Their last game struggled to sell 1 million. Saros is not going to boost that ridiculously. It'll probably sell less than Astro Bot. Look at the trailer views.
It was a weird niche game, new IP and a next gen only PS5 exclusive for its launch window from devs who until now made only small games, so obviously it would be stupid to expect it to sell like GTAV.
We don't know the Returnal sales until now, but Sony got so happy with them when launching the game that bought their studio a month after shipping the game.
PS5 now has a way bigger install base and Returnal generated a good word of mouth. So pretty likely this one will sell better.
Like Returnal, Rift Apart, Astro or Stellar Blade, pretty likely won't sell many millions of copies but pretty likely will sell a few of them, will be profitable and will win some awards. So Sony will be happy with it.
Uh huh, and does tentpole include remakes are just new IPs? Also can we have Astrobot Rescue Mission remastered to the PSVR2? I'm amazed this hasn't happened yet.
Hermen originally refered as 'tentpole' to new SP AAA games, the traditional big PS Studios game like as could be a new GoW or DS2.
I assume he originally counted Astro Bot as 'experimental' instead (smaller games targeting new genres/audiences/platforms not dominated by their 1st party). But after it won so many awards I think he promoted it to 'tentpole'.
I assume remasters don't count as tentpole, and anything related to VR counts as 'experimental'.
But well, if Astro has been so successful I assume they'll now will want to milk it. A Rescue Mission port would be great, but according to their studio head it was complicated because the PSVR1 headset had the camera in the TV and PSVR2 in the headset, which since this game did use head movement as important game mechanic complicates the port considerably.
Other than this, they didn't announce any 1st or 2nd party game for PSVR2 since a lot of time ago, maybe because didn't sell enough to justify them. And may consider that the potential sales of this remaster maybe wouldn't be enough to make the remaster profitable.
In hindsight was Sony wasting this gen with gaas an actual good thing? Now that we witnessed so many failures, so much money lost for Sony on Gaas, maybe this gives them now a clean slate for next gen in regards to not seeing Gaas anymore or mostly gone. Maybe we'll start to see maybe a ratio of 80%-20% in the favour of single player games. Or maybe that number can even be further to like 90%-10%.
They 'didn't waste this gen with GaaS'. MLB, GT7, Destiny 2 and Helldivers 2 are very successful, pretty likely having already providing enough profit to fund budgets of the failed, cancelled, not greenlighted and remaining half a dozen GaaS to be published. It's a successful and profitable initiative before releasing its the second half.

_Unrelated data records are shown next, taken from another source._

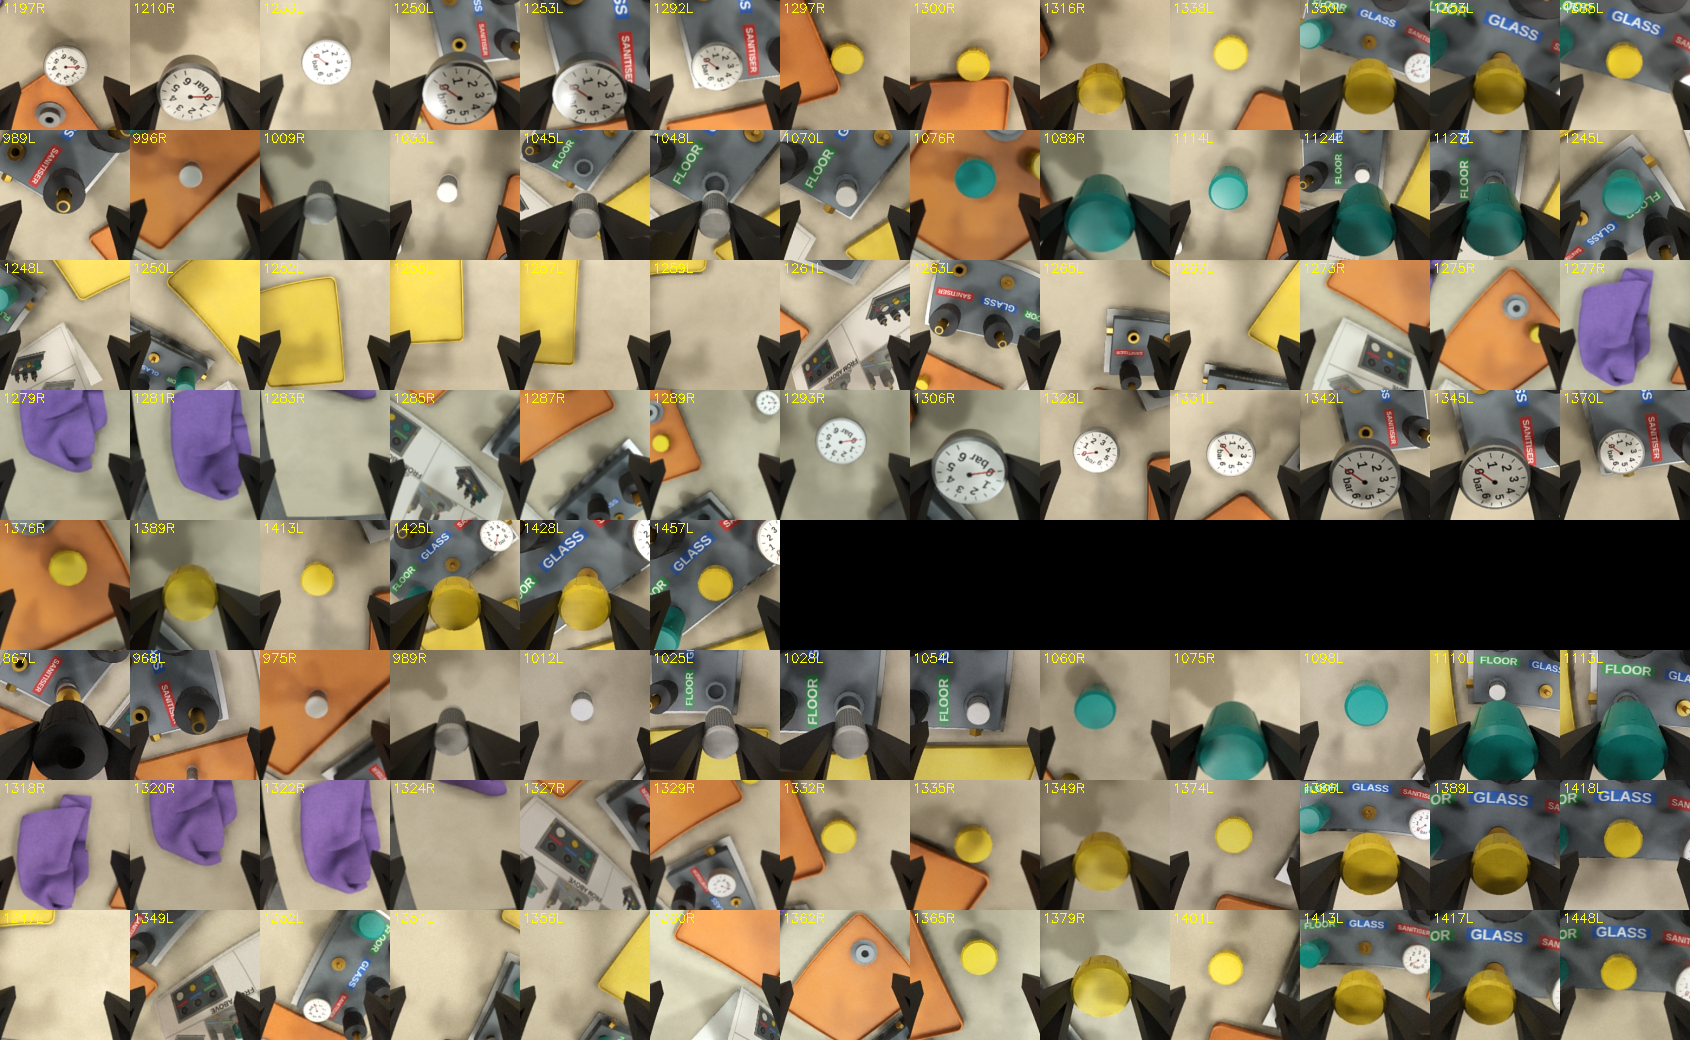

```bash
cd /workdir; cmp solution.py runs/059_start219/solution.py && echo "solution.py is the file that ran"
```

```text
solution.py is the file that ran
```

It didn't affect the budget of the non-GaaS games, which also increased. The GaaS initiative was an investment with a separate budget made on top.
From what they released last year and what they have planned for this and next year, seems that their idea is to release a couple of GaaS per year: one backed by top tier devs or IPs and another one more experimental / niche.
They are expanding their 1st/2nd party both in GaaS and non-GaaS to cover all the main genres / audience segment in each business model.
1 singleplayer tentpole game every year and 2 live service dumpster fires as well. I bet people can't wait for Fairgame$ and Marathon.
Regarding tentpoles, their idea isn't '1 per year', it's 'at least 1 per holiday season'.
As an example, this year they'll release minimum (more can be announced) 3 tentpole games: Death Stranding 2, Lost Soul Aside and Ghost of Yotei, being the Yotei one the one for holidays.
For next year they'll have minimum (more can be announced) Saros and Wolverine, being pretty likely Wolverine the one for holidays.